If you’ve been privy to the human dynamics of being in a family, you’ll be au fait with complexity. Often it’s easy to avoid human dynamics because it’s hard to understand. But it can be very useful not to avoid it because we can use complexity in creative process, and as part of a strategy for change.
If we see the organisation, as a machine – easy and clear, we are given the illusion of control. Planned change, a project plan, a clear outline for change or creation gives us secure and certain answers. Then real life happens. Without understanding of complexity, plans are valueless.
A complexity approach requires stepping outside of silos, flat hierarchical structure, and flexibility. Organic systems, unlike machines, can’t be controlled. Their properties aren’t planned, but appear unpredictably as a result of complex interdependencies. This isn’t cause and effect, its non-linear. Have you ever provided all the right circumstances for a plant to grow, and seen it wither slowly in the pot? Or forgotten all about a poor plant, only to find that surprisingly, it’s survived. If you’ve a lack of green fingers, as I have you might relate to this!

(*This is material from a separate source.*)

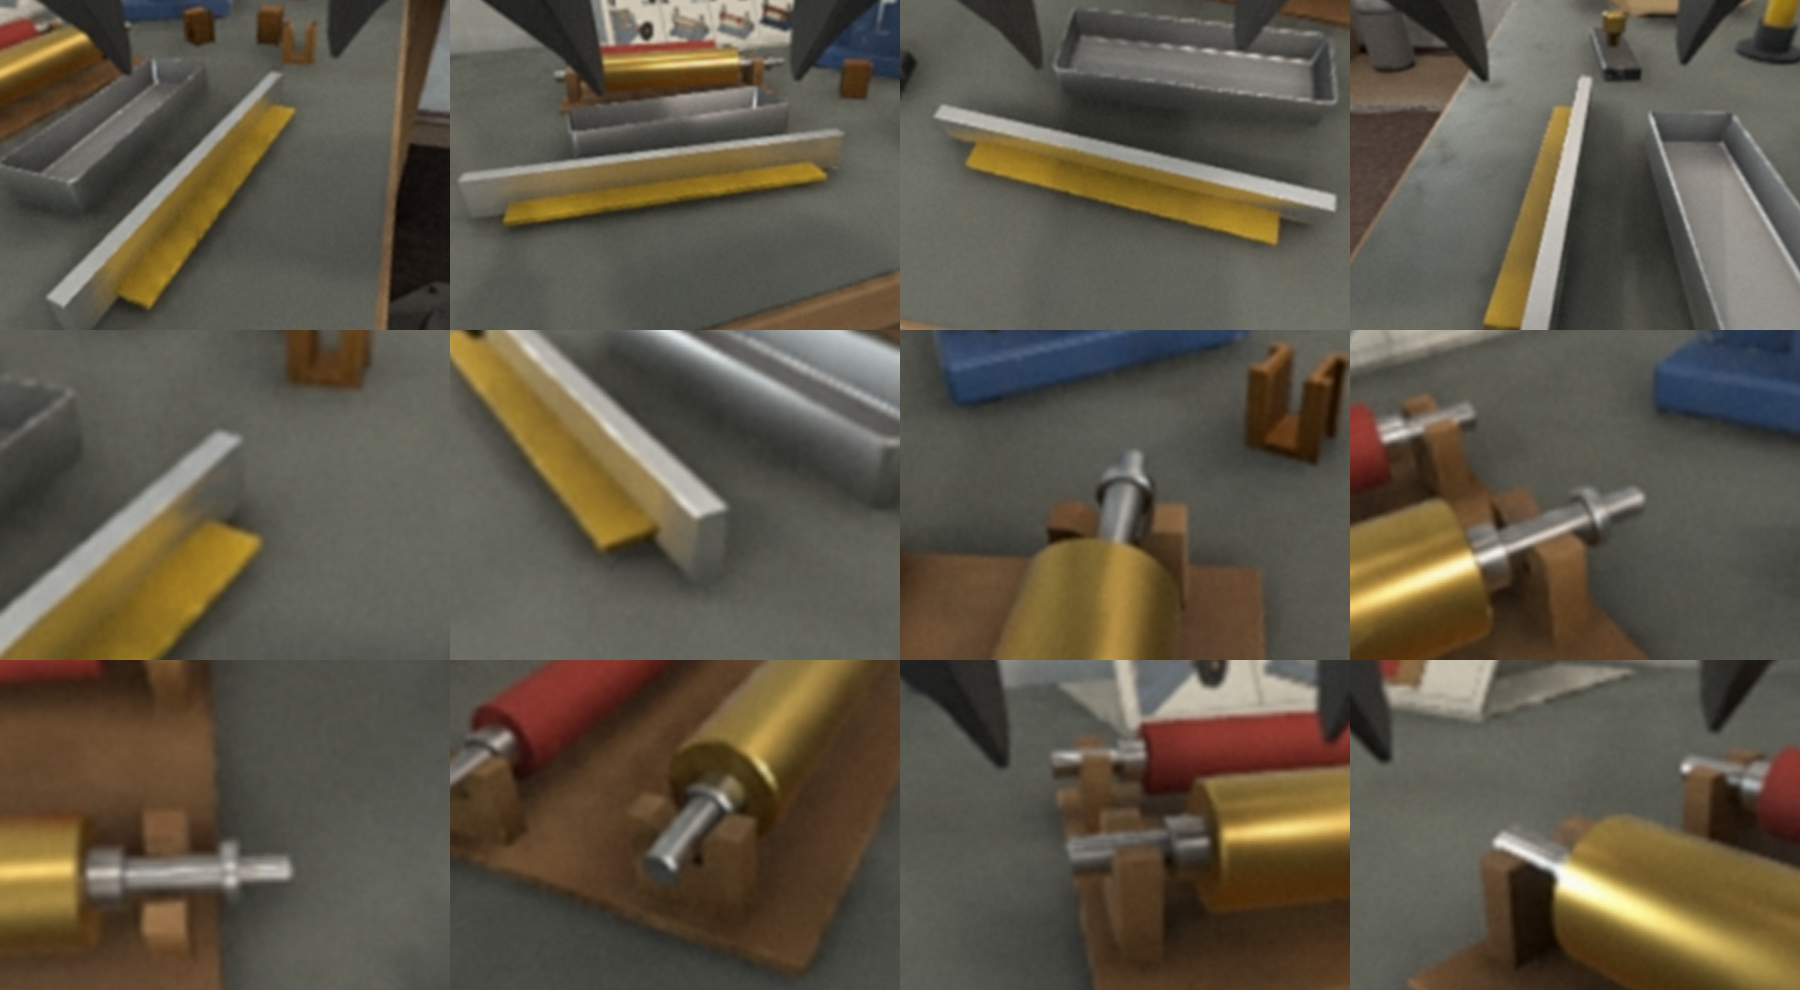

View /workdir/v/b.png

We can’t control what emerges but we can grasp opportunities through creating structure, establishing regular practice around emerging positive changes. Just as experimenting with a few ingredients can result in a signature dish that requires a recipe, or a marriage institutionalises a once emerging relationship, we can create containers for emergent change. Changes, whether in families or organisations happen not through long-term planning, but by people reacting to the circumstances that come to them. Most organisations don’t know what is coming – who the new leader will be, what next year’s strategy will be, what the next restructure will bring.
To achieve this emergent approach to strategy, this adoption of complexity theory we must encourage the emergence of creativity and innovation. We must allow experimentation and accidents, notice them, nurture them and provide containers for them. Ultimately we must let the system, the collection of people, neurons and the unpredictable nature of collective conscience get on with doing what it does best –unpredictably creating new things.
So what’s emerging around you, that you are going to contain?